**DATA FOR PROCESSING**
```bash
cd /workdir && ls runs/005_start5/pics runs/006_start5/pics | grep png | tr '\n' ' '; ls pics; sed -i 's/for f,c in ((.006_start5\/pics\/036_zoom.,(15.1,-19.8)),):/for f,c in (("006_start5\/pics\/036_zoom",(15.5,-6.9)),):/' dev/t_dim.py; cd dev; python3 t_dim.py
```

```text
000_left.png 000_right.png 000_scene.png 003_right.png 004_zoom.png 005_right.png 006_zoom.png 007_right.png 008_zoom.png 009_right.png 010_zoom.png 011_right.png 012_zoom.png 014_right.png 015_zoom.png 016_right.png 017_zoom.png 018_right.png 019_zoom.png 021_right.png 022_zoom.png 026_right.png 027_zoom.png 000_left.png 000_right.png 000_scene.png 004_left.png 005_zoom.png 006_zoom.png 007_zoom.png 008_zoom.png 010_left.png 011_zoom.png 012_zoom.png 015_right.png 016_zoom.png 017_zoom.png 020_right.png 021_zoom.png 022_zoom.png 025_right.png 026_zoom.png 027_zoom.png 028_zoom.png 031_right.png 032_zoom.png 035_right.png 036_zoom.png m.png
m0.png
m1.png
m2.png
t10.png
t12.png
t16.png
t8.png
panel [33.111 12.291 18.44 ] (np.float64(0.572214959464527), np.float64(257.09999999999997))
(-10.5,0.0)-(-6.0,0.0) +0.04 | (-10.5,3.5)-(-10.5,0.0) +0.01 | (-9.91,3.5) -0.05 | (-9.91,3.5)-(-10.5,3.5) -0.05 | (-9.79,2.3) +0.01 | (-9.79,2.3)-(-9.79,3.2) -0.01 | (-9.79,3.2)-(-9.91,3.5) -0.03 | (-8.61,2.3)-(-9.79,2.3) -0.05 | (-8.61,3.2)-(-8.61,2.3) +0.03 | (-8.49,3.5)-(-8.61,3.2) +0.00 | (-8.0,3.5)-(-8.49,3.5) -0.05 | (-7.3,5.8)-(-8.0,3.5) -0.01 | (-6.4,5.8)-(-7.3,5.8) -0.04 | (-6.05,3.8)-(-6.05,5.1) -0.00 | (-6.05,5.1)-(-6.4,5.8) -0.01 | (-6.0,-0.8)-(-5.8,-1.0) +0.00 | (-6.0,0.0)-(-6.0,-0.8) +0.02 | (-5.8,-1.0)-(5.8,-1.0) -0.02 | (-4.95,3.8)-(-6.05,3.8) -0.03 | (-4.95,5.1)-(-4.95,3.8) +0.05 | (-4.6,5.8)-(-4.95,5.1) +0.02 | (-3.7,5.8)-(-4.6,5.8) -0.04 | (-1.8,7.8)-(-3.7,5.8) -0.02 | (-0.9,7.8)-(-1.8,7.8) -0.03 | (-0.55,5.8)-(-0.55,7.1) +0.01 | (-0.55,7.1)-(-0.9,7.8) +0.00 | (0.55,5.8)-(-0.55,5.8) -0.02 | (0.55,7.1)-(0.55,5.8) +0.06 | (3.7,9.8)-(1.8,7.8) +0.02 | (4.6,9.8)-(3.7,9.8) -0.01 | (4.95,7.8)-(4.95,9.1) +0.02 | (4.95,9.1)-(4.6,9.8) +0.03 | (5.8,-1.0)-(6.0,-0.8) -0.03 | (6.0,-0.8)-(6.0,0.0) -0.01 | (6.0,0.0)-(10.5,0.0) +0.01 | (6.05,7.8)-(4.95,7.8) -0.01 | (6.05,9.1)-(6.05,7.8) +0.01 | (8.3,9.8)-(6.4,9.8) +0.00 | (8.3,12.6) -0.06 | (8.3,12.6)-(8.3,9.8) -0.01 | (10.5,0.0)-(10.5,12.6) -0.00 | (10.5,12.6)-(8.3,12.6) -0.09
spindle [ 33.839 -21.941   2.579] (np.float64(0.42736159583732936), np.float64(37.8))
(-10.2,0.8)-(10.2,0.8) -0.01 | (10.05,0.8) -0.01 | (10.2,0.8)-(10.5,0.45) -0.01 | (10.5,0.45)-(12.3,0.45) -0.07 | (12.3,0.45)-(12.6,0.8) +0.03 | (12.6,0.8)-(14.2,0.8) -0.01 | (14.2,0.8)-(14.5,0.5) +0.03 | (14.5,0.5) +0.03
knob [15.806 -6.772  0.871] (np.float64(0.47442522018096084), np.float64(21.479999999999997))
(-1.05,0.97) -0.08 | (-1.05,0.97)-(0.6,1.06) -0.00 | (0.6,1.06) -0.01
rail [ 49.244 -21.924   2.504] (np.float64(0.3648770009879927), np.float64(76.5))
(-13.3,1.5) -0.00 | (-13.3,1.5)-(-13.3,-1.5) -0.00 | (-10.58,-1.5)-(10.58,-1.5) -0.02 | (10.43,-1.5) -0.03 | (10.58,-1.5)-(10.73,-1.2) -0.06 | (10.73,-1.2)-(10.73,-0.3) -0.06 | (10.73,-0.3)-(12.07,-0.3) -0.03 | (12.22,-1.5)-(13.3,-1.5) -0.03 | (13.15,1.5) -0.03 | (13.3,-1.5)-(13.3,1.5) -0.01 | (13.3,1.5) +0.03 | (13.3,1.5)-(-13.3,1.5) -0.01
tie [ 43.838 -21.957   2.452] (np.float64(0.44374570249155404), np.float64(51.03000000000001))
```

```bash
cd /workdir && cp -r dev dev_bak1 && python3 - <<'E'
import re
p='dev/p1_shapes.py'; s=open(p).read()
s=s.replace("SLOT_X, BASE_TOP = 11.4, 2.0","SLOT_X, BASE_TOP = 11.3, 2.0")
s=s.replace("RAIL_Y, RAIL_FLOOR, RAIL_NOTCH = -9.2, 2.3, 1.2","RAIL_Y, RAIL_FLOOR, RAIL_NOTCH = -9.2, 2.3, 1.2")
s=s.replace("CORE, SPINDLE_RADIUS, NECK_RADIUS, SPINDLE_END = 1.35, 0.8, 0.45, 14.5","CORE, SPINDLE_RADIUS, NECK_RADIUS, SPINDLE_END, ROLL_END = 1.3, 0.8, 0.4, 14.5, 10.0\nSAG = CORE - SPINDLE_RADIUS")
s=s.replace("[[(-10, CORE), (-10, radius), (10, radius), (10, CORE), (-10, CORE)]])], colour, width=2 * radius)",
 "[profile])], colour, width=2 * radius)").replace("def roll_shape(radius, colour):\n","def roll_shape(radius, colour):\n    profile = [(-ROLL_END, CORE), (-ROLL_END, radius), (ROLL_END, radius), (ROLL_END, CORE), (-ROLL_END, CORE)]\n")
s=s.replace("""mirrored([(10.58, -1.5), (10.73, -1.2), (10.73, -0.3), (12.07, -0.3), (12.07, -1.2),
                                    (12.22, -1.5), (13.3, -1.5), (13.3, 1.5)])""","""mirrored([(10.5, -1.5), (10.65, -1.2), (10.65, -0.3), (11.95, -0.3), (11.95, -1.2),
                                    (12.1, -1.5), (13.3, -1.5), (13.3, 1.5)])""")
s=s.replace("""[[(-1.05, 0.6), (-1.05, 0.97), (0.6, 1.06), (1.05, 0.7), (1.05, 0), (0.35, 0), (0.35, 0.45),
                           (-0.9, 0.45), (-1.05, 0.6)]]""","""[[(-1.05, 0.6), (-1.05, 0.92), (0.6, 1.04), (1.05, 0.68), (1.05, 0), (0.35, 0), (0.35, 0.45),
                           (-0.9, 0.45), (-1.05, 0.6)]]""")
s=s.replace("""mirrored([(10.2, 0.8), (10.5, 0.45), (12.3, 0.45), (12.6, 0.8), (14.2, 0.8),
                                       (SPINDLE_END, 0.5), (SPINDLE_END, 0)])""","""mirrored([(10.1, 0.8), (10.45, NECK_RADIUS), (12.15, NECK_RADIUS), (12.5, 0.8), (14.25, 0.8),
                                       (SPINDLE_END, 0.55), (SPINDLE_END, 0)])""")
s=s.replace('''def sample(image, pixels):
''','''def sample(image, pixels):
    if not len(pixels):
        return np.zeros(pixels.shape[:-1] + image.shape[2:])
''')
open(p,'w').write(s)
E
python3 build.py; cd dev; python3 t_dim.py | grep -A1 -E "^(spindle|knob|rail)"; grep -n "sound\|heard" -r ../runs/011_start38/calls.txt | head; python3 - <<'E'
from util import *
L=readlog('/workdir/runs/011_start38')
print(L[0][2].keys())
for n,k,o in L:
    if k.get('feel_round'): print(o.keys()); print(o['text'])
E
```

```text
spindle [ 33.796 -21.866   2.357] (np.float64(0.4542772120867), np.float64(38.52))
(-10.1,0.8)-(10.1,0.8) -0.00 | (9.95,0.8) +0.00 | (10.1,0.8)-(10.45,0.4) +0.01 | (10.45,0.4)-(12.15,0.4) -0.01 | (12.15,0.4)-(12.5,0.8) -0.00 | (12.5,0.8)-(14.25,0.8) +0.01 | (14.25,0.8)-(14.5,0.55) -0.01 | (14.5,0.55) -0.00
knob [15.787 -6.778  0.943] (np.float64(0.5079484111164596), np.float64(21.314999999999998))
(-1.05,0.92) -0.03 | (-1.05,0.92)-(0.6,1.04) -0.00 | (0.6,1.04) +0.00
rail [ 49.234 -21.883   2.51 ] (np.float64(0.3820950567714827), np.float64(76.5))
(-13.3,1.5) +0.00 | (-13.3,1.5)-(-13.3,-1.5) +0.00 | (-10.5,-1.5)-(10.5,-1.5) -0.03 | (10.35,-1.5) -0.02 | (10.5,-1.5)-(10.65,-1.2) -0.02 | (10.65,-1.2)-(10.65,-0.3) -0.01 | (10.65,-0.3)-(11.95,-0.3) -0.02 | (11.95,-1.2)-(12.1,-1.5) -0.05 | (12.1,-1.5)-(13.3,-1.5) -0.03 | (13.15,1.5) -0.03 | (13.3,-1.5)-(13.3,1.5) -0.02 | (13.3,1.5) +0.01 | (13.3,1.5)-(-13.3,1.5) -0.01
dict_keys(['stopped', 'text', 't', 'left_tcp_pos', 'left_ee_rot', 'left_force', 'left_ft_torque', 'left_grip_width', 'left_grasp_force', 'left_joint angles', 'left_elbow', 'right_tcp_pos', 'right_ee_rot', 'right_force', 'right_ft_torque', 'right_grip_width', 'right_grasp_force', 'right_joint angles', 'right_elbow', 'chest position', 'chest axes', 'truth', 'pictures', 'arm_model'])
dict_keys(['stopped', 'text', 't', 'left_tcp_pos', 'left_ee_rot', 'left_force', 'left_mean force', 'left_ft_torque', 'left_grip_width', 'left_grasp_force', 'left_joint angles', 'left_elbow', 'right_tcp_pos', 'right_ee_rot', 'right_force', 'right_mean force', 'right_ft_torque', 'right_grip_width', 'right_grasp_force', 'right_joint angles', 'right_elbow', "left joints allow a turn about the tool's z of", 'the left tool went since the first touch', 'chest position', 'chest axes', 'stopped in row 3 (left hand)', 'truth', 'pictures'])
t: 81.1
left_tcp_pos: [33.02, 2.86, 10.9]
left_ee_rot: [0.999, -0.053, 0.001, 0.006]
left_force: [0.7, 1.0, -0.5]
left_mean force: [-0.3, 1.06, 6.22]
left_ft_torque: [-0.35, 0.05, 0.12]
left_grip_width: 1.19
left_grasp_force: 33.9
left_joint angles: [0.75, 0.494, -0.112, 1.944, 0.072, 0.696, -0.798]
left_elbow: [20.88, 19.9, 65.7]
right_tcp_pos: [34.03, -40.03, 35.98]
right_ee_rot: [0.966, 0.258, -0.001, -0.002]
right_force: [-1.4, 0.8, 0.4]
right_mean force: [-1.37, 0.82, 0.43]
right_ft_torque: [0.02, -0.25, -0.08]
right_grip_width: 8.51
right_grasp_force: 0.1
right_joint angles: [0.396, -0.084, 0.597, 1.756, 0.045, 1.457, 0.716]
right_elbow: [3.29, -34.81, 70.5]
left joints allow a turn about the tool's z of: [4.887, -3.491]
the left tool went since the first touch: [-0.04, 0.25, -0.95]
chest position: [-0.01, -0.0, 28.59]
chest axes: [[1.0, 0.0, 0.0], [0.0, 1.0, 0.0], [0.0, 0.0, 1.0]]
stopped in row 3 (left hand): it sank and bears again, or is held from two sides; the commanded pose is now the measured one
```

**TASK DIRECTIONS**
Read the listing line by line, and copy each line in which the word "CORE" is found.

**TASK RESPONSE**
s=s.replace("CORE, SPINDLE_RADIUS, NECK_RADIUS, SPINDLE_END = 1.35, 0.8, 0.45, 14.5","CORE, SPINDLE_RADIUS, NECK_RADIUS, SPINDLE_END, ROLL_END = 1.3, 0.8, 0.4, 14.5, 10.0\nSAG = CORE - SPINDLE_RADIUS")
s=s.replace("[[(-10, CORE), (-10, radius), (10, radius), (10, CORE), (-10, CORE)]])], colour, width=2 * radius)",
 "[profile])], colour, width=2 * radius)").replace("def roll_shape(radius, colour):\n","def roll_shape(radius, colour):\n    profile = [(-ROLL_END, CORE), (-ROLL_END, radius), (ROLL_END, radius), (ROLL_END, CORE), (-ROLL_END, CORE)]\n")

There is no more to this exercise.